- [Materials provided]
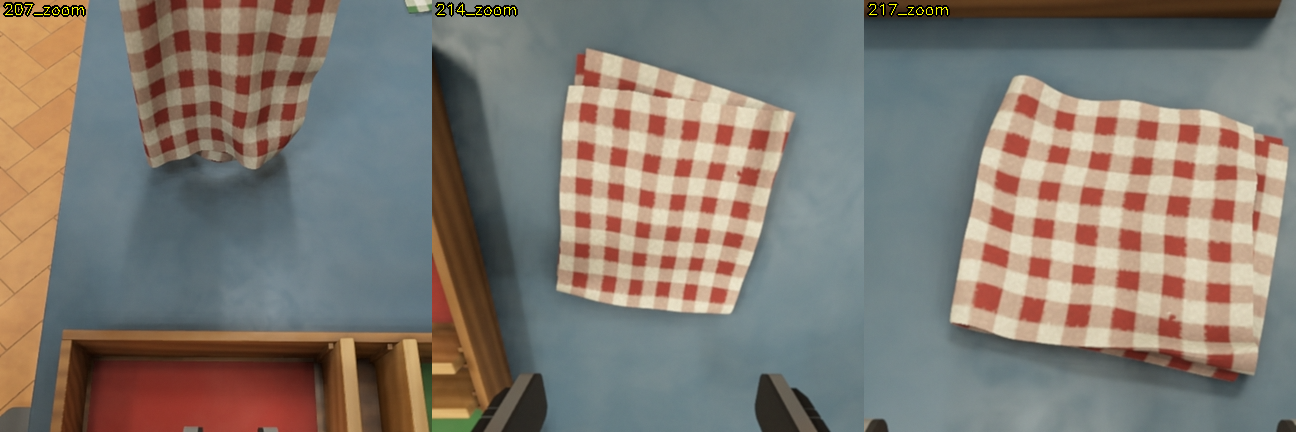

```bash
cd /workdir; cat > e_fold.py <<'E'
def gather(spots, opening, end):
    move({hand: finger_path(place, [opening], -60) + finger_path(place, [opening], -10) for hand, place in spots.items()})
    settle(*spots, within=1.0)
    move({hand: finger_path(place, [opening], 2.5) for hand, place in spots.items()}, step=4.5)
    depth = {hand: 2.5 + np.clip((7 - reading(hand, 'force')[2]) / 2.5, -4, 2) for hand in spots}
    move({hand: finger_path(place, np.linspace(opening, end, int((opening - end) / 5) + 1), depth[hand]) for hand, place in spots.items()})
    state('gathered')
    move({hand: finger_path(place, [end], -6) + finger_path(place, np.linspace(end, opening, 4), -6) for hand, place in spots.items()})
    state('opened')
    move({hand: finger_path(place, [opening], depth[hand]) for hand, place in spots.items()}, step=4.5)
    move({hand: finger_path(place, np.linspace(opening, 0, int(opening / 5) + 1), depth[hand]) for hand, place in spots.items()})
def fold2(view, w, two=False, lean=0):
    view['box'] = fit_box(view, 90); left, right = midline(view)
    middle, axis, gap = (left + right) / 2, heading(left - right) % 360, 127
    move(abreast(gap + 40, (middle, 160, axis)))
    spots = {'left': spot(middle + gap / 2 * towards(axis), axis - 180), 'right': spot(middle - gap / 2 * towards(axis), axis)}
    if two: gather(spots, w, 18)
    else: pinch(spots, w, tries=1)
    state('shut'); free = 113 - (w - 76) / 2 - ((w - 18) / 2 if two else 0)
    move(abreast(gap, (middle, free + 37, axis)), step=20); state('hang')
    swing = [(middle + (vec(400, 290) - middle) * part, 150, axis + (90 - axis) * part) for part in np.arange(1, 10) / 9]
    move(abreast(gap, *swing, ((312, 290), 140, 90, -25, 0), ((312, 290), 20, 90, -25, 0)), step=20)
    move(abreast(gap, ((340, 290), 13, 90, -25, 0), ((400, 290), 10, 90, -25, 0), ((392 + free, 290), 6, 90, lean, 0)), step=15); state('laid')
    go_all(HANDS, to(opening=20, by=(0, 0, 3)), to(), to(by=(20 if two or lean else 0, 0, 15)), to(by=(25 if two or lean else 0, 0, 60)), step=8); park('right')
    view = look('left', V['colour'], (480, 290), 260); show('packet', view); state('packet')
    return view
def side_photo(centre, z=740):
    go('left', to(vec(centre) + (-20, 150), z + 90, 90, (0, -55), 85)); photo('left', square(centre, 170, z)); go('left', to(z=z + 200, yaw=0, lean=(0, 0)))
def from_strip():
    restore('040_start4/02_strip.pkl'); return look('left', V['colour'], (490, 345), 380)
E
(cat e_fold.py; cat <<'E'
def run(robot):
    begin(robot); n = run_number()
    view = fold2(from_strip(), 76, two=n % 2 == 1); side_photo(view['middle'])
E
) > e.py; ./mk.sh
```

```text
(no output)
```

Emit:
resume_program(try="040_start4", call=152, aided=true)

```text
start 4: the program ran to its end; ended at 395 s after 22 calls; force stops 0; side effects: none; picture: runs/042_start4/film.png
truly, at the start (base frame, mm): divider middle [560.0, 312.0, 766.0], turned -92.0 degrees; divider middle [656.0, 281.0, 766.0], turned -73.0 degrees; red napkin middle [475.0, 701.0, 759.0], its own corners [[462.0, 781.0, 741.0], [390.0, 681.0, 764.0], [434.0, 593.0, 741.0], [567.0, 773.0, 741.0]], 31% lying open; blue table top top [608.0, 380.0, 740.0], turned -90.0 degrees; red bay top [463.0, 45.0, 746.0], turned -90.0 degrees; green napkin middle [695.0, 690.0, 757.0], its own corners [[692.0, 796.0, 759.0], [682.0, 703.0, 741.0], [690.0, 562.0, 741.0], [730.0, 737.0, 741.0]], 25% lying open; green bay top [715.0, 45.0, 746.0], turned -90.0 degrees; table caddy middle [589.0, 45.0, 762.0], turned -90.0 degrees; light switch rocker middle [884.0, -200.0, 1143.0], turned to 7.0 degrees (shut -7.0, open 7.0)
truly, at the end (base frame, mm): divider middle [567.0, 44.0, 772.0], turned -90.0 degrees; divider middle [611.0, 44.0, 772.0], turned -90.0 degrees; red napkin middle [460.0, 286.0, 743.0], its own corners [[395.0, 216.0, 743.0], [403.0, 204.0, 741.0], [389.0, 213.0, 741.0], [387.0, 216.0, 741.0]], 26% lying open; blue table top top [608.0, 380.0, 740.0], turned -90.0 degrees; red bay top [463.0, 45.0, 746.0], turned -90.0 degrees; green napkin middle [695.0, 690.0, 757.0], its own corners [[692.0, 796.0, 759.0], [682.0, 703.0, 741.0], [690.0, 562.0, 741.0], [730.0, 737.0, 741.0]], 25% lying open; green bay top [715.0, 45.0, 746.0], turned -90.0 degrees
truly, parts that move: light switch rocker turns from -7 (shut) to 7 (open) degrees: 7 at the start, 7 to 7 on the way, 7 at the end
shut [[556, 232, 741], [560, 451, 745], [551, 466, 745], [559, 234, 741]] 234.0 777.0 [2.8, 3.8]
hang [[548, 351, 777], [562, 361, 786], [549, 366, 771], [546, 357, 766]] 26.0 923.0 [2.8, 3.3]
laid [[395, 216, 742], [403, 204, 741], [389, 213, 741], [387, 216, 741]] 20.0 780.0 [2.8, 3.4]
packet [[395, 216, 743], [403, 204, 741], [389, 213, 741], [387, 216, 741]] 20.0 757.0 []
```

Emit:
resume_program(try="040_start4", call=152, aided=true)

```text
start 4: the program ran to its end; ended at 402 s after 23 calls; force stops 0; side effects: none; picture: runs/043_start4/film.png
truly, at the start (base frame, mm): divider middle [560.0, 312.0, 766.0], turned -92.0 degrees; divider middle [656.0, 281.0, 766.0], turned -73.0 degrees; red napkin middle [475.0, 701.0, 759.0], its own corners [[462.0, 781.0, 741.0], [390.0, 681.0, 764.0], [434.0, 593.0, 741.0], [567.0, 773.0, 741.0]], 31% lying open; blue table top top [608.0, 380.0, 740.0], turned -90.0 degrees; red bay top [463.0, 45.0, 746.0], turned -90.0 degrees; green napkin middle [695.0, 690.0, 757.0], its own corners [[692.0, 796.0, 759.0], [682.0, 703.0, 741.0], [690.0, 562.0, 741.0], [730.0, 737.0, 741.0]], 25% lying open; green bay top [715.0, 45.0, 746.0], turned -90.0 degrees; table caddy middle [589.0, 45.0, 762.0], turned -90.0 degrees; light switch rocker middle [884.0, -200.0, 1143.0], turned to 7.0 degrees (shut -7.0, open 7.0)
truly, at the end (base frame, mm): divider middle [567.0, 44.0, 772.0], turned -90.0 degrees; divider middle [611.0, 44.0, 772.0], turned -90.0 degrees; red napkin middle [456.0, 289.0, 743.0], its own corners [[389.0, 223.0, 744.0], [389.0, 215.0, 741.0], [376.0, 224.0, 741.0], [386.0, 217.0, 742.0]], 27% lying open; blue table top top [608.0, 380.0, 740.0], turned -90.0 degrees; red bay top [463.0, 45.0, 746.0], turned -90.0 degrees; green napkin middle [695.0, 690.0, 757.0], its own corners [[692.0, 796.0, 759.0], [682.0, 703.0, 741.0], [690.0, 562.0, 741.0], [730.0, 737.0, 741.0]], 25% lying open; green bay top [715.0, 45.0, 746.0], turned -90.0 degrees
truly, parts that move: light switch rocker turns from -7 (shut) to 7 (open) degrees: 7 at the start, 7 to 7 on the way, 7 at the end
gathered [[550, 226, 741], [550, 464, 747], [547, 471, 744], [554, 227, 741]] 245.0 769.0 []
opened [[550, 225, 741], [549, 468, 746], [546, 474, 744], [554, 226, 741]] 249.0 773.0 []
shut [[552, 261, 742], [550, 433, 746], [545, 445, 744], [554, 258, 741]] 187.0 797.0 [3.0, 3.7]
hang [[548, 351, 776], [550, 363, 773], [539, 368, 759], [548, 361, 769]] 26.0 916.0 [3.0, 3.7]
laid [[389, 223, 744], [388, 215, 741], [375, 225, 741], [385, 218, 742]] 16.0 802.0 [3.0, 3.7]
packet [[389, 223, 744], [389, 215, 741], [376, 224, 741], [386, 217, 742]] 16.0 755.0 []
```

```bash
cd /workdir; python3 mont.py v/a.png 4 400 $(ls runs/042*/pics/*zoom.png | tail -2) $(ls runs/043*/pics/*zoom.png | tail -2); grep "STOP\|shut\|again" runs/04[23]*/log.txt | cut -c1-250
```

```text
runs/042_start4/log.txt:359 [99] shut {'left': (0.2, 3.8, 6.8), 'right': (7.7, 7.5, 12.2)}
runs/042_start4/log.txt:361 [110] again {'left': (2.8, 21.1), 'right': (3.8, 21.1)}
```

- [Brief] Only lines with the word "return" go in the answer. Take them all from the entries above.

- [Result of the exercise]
    return view
    restore('040_start4/02_strip.pkl'); return look('left', V['colour'], (490, 345), 380)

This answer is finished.